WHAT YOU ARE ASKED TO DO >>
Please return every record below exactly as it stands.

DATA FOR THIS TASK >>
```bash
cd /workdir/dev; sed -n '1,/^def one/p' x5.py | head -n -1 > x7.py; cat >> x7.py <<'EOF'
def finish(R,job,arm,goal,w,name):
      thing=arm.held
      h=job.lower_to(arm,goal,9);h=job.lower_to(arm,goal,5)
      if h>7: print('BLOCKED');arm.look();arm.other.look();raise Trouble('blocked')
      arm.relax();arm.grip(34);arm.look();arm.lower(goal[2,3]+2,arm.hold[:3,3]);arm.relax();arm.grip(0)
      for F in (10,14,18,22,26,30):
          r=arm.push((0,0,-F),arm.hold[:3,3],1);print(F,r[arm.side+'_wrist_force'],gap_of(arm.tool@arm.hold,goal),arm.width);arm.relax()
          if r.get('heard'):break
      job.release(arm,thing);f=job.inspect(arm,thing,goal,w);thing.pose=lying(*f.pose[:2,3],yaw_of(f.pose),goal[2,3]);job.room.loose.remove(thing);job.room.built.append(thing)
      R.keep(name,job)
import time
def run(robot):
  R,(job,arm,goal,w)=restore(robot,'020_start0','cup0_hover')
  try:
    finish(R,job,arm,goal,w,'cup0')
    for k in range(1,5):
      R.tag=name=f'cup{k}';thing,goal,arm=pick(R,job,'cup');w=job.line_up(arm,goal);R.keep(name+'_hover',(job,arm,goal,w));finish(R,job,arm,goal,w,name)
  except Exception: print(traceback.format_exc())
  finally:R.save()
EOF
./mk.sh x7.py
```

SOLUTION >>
```bash
cd /workdir/dev; sed -n '1,/^def one/p' x5.py | head -n -1 > x7.py; cat >> x7.py <<'EOF'
def finish(R,job,arm,goal,w,name):
      thing=arm.held
      h=job.lower_to(arm,goal,9);h=job.lower_to(arm,goal,5)
      if h>7: print('BLOCKED');arm.look();arm.other.look();raise Trouble('blocked')
      arm.relax();arm.grip(34);arm.look();arm.lower(goal[2,3]+2,arm.hold[:3,3]);arm.relax();arm.grip(0)
      for F in (10,14,18,22,26,30):
          r=arm.push((0,0,-F),arm.hold[:3,3],1);print(F,r[arm.side+'_wrist_force'],gap_of(arm.tool@arm.hold,goal),arm.width);arm.relax()
          if r.get('heard'):break
      job.release(arm,thing);f=job.inspect(arm,thing,goal,w);thing.pose=lying(*f.pose[:2,3],yaw_of(f.pose),goal[2,3]);job.room.loose.remove(thing);job.room.built.append(thing)
      R.keep(name,job)
import time
def run(robot):
  R,(job,arm,goal,w)=restore(robot,'020_start0','cup0_hover')
  try:
    finish(R,job,arm,goal,w,'cup0')
    for k in range(1,5):
      R.tag=name=f'cup{k}';thing,goal,arm=pick(R,job,'cup');w=job.line_up(arm,goal);R.keep(name+'_hover',(job,arm,goal,w));finish(R,job,arm,goal,w,name)
  except Exception: print(traceback.format_exc())
  finally:R.save()
EOF
./mk.sh x7.py
```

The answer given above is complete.